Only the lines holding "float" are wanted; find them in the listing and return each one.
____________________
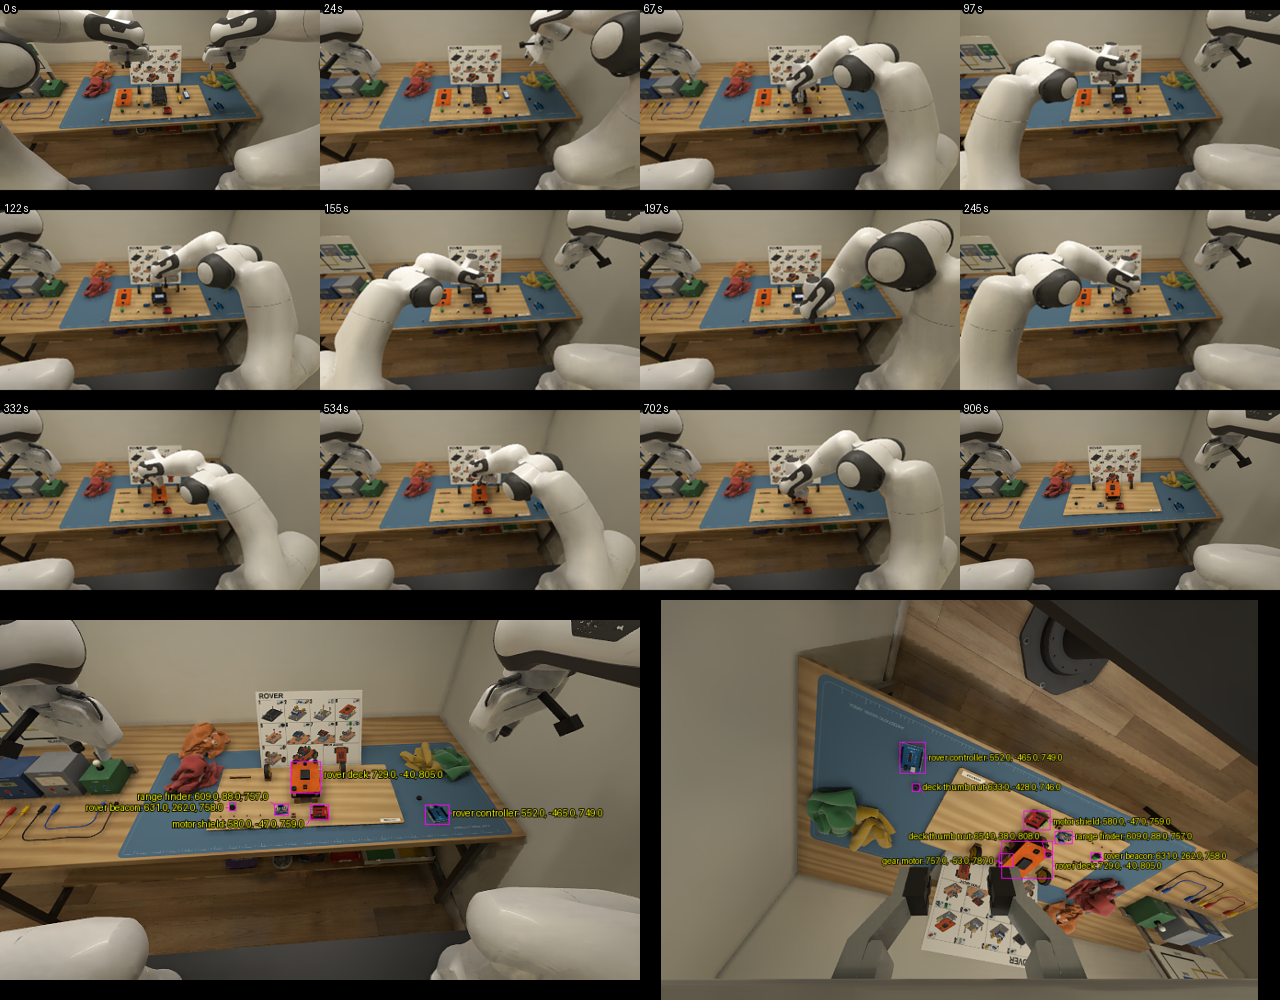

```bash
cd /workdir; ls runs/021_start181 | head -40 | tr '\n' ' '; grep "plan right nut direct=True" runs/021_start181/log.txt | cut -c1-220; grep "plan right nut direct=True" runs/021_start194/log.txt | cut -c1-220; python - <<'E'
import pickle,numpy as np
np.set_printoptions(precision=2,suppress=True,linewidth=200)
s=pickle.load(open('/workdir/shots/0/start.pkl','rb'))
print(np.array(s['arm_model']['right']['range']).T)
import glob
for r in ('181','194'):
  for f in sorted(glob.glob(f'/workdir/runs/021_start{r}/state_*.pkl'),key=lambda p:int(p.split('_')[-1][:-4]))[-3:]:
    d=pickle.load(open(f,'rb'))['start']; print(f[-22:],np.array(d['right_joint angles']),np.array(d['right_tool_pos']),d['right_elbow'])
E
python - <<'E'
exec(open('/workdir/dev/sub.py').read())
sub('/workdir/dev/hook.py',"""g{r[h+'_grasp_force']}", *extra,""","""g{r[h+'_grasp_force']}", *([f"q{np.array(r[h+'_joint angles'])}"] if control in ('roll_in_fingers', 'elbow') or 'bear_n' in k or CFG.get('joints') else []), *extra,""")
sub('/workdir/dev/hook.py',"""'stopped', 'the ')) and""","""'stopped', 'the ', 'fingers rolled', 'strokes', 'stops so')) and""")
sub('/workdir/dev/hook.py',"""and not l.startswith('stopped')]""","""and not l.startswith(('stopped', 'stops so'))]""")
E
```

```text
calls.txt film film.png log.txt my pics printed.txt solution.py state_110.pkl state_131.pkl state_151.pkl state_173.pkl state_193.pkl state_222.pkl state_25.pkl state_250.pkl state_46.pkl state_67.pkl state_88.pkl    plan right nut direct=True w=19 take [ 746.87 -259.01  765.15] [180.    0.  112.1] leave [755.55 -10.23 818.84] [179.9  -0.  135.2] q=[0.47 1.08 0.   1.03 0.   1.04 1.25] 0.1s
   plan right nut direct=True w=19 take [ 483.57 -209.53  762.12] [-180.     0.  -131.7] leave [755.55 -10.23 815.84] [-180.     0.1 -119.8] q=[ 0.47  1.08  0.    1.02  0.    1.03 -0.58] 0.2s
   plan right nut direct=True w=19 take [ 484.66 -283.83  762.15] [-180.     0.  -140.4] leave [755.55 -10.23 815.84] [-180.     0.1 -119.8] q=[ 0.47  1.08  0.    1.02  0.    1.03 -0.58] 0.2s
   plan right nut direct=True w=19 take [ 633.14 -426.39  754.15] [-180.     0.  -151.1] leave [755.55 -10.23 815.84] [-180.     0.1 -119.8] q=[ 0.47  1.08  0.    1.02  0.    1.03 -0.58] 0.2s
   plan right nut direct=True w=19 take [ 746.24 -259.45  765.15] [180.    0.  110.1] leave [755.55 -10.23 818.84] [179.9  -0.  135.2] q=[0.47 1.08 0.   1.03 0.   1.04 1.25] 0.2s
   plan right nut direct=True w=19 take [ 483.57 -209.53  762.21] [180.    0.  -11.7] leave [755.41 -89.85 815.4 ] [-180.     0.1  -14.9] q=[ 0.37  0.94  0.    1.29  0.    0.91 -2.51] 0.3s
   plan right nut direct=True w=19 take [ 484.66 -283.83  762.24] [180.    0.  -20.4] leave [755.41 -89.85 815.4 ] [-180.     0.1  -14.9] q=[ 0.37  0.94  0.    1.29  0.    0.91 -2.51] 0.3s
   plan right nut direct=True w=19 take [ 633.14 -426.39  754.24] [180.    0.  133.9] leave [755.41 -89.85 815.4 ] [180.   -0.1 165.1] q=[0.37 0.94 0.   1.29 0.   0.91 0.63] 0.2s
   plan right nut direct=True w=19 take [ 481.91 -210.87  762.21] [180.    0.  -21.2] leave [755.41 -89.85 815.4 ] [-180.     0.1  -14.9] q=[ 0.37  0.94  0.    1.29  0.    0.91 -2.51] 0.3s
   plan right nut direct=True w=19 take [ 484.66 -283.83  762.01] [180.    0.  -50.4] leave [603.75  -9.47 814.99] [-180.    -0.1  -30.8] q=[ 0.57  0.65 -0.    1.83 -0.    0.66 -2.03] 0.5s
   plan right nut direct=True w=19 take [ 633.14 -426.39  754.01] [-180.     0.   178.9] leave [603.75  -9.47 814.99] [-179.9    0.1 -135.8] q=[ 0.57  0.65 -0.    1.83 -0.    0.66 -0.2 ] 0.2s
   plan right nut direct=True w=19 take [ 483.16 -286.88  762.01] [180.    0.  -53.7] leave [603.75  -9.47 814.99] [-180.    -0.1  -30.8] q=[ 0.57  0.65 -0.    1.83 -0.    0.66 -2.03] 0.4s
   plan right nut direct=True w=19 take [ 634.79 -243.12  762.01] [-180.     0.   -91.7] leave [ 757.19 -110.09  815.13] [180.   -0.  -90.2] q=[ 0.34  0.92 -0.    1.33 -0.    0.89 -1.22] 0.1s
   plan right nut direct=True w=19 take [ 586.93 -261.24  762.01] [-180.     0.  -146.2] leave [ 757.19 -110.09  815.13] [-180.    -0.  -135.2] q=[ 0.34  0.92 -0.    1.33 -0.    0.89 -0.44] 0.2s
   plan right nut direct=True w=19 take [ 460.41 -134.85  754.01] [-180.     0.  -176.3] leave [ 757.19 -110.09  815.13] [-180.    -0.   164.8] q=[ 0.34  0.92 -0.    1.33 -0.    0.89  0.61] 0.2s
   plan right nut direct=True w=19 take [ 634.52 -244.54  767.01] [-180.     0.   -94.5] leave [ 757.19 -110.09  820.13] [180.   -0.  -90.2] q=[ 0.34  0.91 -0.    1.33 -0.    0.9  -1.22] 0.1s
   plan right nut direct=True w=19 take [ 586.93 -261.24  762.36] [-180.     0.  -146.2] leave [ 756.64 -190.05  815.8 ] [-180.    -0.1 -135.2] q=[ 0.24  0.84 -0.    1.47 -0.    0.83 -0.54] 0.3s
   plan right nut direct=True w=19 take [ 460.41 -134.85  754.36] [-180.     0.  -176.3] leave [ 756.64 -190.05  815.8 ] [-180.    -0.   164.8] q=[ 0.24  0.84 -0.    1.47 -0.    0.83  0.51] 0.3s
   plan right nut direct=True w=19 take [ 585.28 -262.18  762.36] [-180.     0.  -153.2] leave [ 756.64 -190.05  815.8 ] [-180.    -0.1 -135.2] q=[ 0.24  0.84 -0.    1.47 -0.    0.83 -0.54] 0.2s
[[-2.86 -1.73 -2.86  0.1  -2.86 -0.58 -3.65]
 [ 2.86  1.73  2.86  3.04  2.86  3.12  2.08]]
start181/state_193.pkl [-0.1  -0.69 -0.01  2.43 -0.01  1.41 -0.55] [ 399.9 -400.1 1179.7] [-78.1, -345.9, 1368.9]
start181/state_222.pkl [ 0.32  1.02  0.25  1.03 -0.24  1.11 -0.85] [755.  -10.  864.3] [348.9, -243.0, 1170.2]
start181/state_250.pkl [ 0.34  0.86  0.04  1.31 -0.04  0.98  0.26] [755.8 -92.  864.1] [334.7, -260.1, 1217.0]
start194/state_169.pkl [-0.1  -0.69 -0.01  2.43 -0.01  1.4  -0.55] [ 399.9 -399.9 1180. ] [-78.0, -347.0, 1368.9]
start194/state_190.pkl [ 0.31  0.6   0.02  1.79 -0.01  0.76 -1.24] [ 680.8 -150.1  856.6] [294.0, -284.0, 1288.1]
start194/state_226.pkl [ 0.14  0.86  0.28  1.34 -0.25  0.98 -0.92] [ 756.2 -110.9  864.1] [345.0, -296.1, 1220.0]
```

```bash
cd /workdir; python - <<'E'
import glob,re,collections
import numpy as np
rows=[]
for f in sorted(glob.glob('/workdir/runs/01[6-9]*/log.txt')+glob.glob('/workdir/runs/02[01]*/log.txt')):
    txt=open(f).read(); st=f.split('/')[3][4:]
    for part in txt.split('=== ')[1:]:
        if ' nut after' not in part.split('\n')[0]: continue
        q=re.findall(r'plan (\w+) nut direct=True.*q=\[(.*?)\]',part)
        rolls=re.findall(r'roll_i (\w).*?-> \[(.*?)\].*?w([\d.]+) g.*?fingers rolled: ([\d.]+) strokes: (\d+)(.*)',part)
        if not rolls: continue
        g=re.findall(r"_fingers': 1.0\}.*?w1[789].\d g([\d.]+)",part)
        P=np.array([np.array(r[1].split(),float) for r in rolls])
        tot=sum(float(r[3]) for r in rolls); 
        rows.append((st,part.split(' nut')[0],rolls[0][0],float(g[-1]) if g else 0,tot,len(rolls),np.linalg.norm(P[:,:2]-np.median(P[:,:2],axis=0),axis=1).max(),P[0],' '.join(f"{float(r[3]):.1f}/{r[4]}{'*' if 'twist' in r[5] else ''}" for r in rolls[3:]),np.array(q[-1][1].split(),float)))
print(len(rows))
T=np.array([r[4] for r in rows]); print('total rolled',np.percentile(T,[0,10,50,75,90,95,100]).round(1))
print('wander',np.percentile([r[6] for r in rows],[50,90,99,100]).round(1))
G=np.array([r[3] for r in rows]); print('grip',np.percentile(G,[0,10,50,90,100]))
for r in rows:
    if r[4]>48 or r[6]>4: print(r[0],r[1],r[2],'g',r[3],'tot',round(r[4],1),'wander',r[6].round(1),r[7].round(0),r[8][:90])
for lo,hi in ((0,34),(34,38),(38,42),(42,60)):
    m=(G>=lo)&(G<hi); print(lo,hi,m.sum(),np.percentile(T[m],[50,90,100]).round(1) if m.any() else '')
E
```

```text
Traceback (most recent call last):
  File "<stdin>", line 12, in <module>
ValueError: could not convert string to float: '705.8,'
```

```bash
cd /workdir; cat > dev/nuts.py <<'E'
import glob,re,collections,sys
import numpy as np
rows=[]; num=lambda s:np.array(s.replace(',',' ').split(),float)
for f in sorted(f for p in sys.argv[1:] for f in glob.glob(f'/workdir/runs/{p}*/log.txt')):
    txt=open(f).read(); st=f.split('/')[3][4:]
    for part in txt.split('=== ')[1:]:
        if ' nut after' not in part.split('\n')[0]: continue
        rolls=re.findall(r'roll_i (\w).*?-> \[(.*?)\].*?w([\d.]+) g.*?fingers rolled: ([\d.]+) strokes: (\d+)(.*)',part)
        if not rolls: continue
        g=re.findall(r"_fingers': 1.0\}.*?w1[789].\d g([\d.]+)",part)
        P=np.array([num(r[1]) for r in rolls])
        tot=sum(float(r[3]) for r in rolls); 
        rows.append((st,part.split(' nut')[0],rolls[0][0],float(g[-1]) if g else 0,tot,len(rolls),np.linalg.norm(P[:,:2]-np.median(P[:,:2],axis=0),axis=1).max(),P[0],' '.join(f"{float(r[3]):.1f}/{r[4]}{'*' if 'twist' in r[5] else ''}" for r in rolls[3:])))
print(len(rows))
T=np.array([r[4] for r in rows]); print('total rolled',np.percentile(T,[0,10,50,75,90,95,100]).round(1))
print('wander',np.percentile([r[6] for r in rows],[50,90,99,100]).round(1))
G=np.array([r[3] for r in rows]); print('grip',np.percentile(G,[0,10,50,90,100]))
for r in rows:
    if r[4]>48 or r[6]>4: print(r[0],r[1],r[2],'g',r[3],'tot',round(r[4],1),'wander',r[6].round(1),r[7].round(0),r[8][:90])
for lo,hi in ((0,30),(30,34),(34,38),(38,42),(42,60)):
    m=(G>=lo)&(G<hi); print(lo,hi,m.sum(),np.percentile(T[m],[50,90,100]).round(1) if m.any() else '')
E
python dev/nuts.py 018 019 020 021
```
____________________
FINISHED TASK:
        P=np.array([np.array(r[1].split(),float) for r in rolls])
        tot=sum(float(r[3]) for r in rolls); 
        rows.append((st,part.split(' nut')[0],rolls[0][0],float(g[-1]) if g else 0,tot,len(rolls),np.linalg.norm(P[:,:2]-np.median(P[:,:2],axis=0),axis=1).max(),P[0],' '.join(f"{float(r[3]):.1f}/{r[4]}{'*' if 'twist' in r[5] else ''}" for r in rolls[3:]),np.array(q[-1][1].split(),float)))
ValueError: could not convert string to float: '705.8,'
rows=[]; num=lambda s:np.array(s.replace(',',' ').split(),float)
        tot=sum(float(r[3]) for r in rolls); 
        rows.append((st,part.split(' nut')[0],rolls[0][0],float(g[-1]) if g else 0,tot,len(rolls),np.linalg.norm(P[:,:2]-np.median(P[:,:2],axis=0),axis=1).max(),P[0],' '.join(f"{float(r[3]):.1f}/{r[4]}{'*' if 'twist' in r[5] else ''}" for r in rolls[3:])))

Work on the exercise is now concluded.